IT leaders looking to meet growing employee demand for access to video conferencing have a lot of choices to make. Thanks to growing competition, falling prices and rapid growth in cloud-based meeting services, deploying video conferencing to meeting rooms and huddle spaces no longer requires a large-scale capital expenditure. It is now available for virtually every purpose.
Typically, provisioning meeting rooms is possible via one of three video conference options:
- appliances that integrate audio and video codec, as well as computing power to run conferencing apps, into a single device;
- kits that combine separate camera, compute and audio devices; and
- bring your own compute (BYOC) that provisions a camera, screen and sound device into rooms and huddle spaces, relying on conferencing participants to either bring their laptop into the room or use a separate, stand-alone conferencing computer.
Historically, the appliance model was best suited to the larger, complex conference room and was the most expensive of the three video conference options.
Kit approaches have become popular for users of meeting services like Microsoft Teams and Zoom, thanks to the extensive ecosystem of options from vendors including Crestron, Hewlett Packard Enterprise, Intel, Lenovo, Logitech, Plantronics' Poly, Yealink Inc. and more.
BYOC approaches offered the lowest initial cost, but the most complexity, as setup involves connecting a user's computer to the room devices, which opens up the door to configuration and connectivity issues that can delay a meeting start.

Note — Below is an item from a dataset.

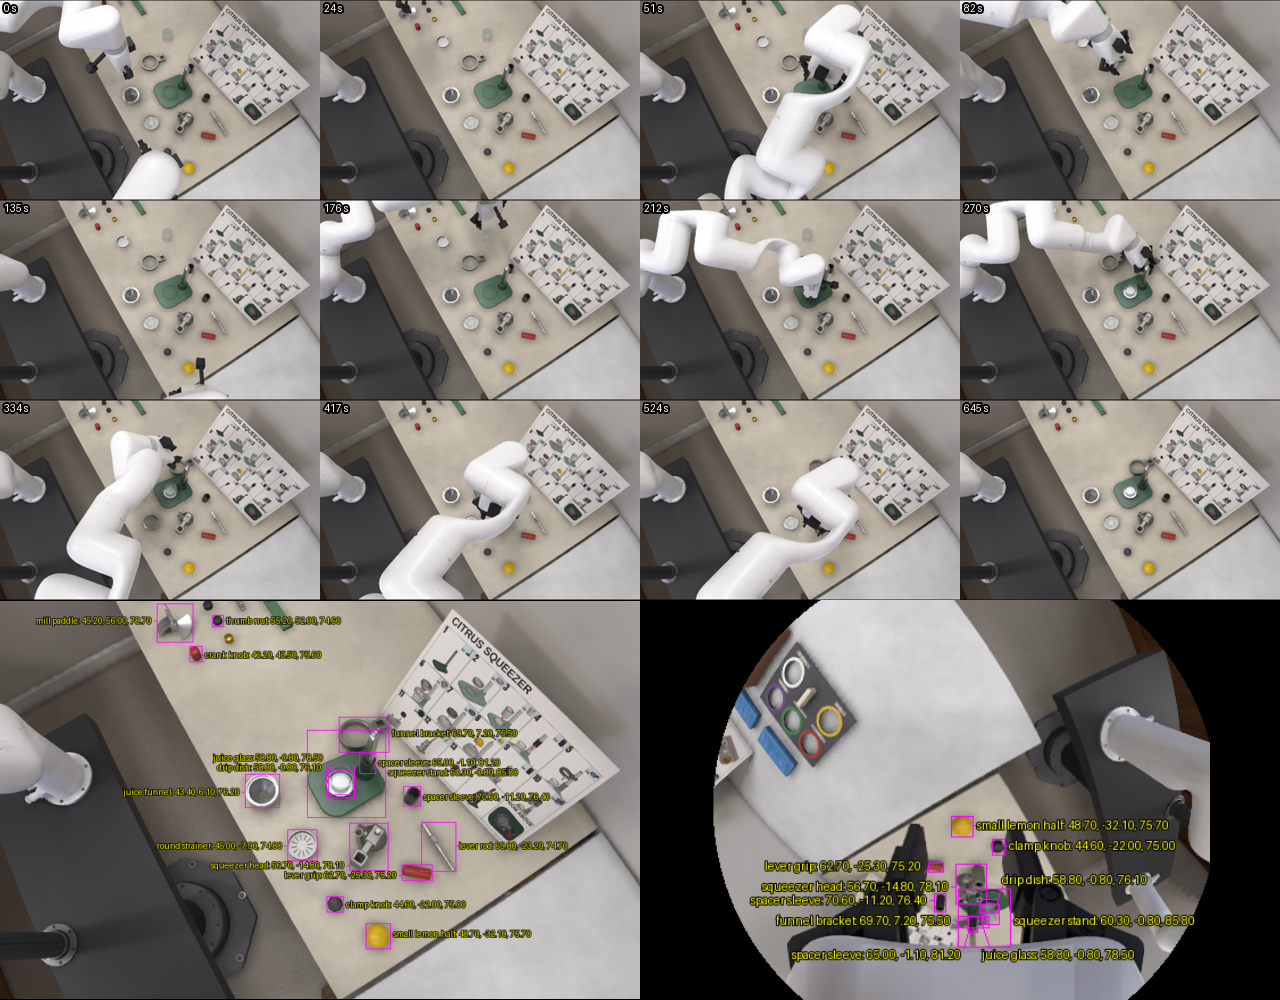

Kit products, on average, have about five separate components in a room. Some devices have multiple ports, creating the potential for 10 or more failure points within a single conference room. Appliances that integrate these components into a single device reduce the potential failure points.
Comparing costs of three video conference options
Nemertes studied the various options in 2019 to uncover real-world costs of each option. It found that for huddle space deployments, the BYOC model had the lowest upfront cost, but the appliance approach offered the lowest implementation, operational and overall five-year total cost of ownership (TCO) compared to the other two options. Kit-based deployments were the most expensive in implementation, while BYOC had the highest operational support costs.
Since early 2019, the market has shifted strongly to the appliance model with new entrants from Cisco (Webex Room Kit, Room Kit Mini and Room Kit Plus), Poly (Studio X30 and X50), Yealink (VC200) and newcomer Neat (in partnership with Zoom). Each of these vendors offers devices comprising a single form factor that incorporates microphones, camera and compute. This type of product minimizes the number of separate components that must be deployed into a room or meeting space. Most of these tools support controlling the system to join meetings from either a touchscreen or separate touchpad. Other kit vendors are expected to follow suit and introduce their own appliance-based options in the future.
The shift to subscription-based purchasing models is an additional consideration for buyers. Many vendors are offering device as a service (DaaS) approaches that allow customers to rent their video conferencing endpoints for a period of time and either trade them in or renew the rental at the end of the contract term. DaaS differs from traditional leasing agreements in that vendors often bundle managed services that include inventory management, whereas in many leasing approaches, the customer is responsible for inventory management. Kits that combine components from a variety of different vendors may not be available as a DaaS purchase, meaning that customers must either buy the kit outright or lease it from a reseller.
Another feature of appliances is the tightly integrated software that supports remote management of all components of the solution, as well as advanced features like AI-powered participant counting, framing and voice control. Here again, separate kits may not offer as rapid advancement of new features given the disparate compute, audio and video components, often from different vendors.
IT leaders should carefully evaluate emerging appliance-based video conferencing products for their needs. Nemertes' research shows that the appliance-based model offers lower TCO, and it is clear that the market is rapidly moving toward an appliance-based future.